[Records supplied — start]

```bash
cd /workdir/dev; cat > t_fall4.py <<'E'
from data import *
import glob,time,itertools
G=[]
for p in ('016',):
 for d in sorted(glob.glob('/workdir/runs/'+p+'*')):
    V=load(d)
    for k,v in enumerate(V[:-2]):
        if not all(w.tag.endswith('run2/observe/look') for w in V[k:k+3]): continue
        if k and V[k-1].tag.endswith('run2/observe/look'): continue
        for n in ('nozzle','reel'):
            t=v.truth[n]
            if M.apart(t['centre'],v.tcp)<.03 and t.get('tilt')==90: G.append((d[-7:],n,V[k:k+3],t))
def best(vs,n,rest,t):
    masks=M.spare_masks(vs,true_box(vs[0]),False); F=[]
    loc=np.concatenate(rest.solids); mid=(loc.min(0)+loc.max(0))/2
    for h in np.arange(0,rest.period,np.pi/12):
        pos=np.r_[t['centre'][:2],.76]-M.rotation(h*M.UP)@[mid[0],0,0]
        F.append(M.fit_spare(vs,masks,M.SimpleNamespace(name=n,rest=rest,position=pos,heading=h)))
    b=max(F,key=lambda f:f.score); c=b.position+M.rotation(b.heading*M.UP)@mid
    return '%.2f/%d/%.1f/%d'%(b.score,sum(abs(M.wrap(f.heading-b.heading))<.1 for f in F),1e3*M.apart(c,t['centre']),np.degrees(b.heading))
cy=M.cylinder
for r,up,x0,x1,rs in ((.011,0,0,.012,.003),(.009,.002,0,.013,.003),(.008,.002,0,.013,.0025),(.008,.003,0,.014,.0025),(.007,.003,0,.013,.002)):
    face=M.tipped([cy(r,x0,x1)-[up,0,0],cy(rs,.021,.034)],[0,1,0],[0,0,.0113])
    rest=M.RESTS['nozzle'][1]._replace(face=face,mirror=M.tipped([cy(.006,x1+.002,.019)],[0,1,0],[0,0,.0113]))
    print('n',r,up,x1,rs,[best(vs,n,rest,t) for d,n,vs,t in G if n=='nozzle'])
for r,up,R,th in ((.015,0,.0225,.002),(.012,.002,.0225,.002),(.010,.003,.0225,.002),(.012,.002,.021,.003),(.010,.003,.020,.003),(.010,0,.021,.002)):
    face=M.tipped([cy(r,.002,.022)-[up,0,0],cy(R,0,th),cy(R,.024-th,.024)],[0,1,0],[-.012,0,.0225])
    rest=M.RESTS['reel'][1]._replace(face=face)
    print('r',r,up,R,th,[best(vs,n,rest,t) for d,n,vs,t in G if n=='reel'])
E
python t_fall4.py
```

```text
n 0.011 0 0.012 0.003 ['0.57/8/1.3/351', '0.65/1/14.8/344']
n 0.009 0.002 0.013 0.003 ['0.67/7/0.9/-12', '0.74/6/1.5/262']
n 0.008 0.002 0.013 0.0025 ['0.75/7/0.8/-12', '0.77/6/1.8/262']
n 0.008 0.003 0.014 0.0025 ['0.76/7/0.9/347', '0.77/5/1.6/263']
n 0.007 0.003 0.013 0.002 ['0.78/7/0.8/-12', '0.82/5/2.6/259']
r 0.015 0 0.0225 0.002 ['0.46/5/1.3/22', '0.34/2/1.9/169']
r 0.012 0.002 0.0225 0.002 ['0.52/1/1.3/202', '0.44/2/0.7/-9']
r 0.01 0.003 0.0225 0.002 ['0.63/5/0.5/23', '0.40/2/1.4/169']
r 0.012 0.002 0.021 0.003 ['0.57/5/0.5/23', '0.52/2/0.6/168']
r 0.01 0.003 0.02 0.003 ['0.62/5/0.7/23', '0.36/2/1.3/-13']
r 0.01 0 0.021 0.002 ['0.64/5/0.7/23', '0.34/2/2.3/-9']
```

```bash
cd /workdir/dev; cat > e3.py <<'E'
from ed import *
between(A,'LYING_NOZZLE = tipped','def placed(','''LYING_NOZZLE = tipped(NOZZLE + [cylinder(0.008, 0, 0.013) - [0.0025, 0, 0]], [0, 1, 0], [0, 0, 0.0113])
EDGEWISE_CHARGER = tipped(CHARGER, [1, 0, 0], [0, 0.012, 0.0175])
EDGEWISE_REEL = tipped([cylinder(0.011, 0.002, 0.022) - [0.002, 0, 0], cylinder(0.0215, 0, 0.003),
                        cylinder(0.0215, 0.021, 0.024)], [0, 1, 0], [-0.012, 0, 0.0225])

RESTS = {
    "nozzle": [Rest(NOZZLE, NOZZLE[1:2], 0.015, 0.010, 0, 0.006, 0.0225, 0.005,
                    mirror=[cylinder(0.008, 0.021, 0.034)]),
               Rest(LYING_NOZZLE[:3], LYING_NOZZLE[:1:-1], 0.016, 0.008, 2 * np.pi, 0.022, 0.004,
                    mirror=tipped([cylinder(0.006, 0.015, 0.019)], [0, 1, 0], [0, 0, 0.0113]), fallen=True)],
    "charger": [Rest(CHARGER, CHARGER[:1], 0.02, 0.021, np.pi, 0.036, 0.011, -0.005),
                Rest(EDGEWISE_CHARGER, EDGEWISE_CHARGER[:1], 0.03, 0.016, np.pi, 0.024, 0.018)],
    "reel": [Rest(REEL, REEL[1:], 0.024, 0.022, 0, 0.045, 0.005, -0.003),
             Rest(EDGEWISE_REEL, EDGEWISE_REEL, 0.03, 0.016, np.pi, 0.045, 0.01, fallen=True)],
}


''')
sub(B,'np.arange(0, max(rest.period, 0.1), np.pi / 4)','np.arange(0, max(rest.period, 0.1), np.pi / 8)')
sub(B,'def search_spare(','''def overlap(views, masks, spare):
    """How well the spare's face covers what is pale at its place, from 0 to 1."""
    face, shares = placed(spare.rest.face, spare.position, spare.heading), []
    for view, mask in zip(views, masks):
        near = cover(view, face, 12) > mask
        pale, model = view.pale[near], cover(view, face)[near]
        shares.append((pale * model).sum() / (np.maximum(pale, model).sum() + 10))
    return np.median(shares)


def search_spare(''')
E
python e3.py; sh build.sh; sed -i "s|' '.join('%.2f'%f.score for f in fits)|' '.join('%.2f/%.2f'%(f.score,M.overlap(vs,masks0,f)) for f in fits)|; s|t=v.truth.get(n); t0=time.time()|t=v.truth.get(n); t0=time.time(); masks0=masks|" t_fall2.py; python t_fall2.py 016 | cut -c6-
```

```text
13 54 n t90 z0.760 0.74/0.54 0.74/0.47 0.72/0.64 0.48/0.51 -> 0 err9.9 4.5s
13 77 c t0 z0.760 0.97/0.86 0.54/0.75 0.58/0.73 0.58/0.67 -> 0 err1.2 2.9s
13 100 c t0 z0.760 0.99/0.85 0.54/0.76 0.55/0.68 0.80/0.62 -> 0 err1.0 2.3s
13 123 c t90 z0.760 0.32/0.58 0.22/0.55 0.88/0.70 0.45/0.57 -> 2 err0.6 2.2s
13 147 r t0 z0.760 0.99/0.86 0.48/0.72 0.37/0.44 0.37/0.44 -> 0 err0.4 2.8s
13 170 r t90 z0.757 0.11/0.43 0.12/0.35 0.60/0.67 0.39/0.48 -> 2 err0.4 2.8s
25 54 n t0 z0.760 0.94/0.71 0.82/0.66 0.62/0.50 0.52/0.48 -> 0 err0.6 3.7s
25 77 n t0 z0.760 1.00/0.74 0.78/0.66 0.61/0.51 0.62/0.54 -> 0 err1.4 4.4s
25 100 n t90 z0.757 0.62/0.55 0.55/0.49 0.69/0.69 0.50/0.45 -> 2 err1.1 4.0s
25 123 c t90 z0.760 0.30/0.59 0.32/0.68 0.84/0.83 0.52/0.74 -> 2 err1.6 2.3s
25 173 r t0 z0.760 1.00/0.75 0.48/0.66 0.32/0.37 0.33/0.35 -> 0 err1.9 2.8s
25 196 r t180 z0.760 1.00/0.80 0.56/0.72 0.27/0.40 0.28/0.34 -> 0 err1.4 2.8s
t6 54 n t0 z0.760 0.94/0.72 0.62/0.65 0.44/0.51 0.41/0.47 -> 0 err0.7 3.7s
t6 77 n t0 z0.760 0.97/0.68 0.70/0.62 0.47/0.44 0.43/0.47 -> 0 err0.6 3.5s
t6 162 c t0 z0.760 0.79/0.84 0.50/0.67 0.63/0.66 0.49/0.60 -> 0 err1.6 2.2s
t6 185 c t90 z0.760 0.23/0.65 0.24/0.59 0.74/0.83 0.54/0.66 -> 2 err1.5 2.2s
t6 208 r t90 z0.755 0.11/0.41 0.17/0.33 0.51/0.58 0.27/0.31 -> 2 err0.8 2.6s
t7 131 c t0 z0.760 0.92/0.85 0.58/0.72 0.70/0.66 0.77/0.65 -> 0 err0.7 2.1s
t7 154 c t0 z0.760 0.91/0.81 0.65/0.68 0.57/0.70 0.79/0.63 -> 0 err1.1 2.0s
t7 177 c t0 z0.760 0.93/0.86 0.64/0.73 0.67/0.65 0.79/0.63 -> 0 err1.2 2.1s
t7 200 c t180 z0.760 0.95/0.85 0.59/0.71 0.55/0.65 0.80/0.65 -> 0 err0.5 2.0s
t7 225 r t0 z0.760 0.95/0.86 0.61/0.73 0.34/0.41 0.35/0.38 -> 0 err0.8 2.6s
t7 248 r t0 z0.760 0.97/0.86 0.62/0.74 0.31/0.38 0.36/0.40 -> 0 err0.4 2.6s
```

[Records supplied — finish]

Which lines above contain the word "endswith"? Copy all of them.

        if not all(w.tag.endswith('run2/observe/look') for w in V[k:k+3]): continue
        if k and V[k-1].tag.endswith('run2/observe/look'): continue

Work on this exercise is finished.